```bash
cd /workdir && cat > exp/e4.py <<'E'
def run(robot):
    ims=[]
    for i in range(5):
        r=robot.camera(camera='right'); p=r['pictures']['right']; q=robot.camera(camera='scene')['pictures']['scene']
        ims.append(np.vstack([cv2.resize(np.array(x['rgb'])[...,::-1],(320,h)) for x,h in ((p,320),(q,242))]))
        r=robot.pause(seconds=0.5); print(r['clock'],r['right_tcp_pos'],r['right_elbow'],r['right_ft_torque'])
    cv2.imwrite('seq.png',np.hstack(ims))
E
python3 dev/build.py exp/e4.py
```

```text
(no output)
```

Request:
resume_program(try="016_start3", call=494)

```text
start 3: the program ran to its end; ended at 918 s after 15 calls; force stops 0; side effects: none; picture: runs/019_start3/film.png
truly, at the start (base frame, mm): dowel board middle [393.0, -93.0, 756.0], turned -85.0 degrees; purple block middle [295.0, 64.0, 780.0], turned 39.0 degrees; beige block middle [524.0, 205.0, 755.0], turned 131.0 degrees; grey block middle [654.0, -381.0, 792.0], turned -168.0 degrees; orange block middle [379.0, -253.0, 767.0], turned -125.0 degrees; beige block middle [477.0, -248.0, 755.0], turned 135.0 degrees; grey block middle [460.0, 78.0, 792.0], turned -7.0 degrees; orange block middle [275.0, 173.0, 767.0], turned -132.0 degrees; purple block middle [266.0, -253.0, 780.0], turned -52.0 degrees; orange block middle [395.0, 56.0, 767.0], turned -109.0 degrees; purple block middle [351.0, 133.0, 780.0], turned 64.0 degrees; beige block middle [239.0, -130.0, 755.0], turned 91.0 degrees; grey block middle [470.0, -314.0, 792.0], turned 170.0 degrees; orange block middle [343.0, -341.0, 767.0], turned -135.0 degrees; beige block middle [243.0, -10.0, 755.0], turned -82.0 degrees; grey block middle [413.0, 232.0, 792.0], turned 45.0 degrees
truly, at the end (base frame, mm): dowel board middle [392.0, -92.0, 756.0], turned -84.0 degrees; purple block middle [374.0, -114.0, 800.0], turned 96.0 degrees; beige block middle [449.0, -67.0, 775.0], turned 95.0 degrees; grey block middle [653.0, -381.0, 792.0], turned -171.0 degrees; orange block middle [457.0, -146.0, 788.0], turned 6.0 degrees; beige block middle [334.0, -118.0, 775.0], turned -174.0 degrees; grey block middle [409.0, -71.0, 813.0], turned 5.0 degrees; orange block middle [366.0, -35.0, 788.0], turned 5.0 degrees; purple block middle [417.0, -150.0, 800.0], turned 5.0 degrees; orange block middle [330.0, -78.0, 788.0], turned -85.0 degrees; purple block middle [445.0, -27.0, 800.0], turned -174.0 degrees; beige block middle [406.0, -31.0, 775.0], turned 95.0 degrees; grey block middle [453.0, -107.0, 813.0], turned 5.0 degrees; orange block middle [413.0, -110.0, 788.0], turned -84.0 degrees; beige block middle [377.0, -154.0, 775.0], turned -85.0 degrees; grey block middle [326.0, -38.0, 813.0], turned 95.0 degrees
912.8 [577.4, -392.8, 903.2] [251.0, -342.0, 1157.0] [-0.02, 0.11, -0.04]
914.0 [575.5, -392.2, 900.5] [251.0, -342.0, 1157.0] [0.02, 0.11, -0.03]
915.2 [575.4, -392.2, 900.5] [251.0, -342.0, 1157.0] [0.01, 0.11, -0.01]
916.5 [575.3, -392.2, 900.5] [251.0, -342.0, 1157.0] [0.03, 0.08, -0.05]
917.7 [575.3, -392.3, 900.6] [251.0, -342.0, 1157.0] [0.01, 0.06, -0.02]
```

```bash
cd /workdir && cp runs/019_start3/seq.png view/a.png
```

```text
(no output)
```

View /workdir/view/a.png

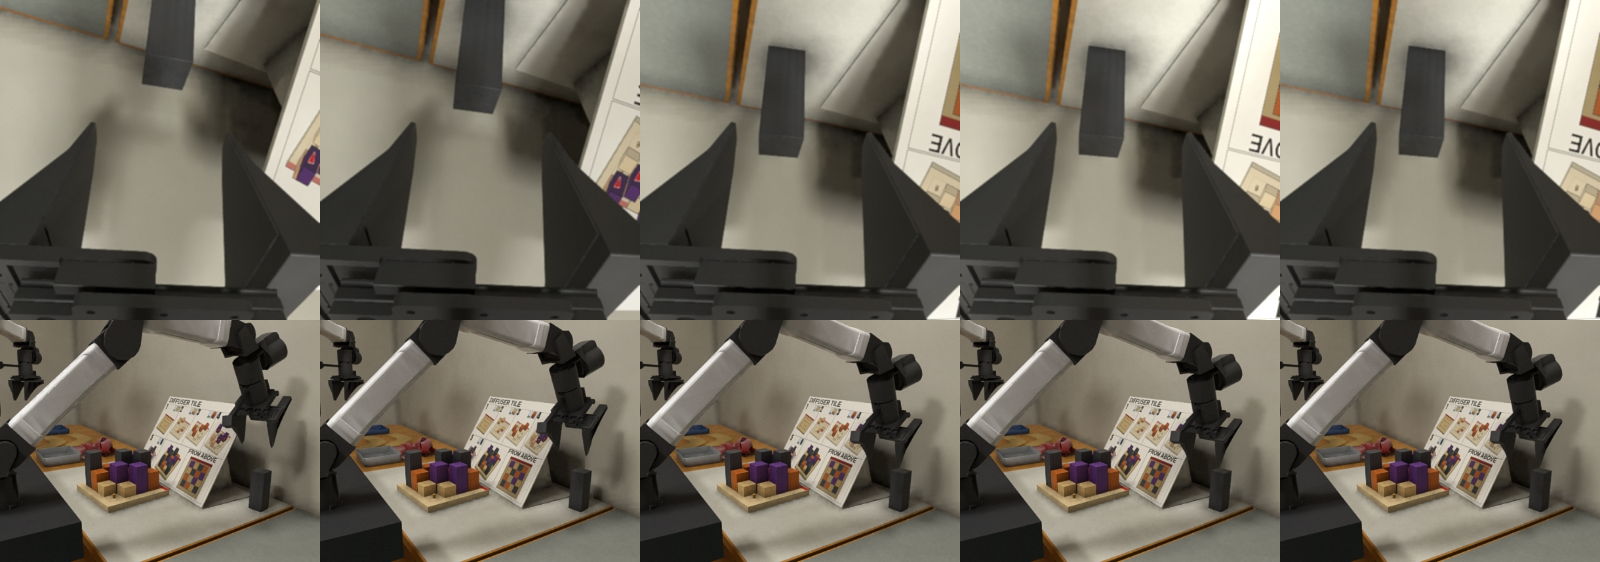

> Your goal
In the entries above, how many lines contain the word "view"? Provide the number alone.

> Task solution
2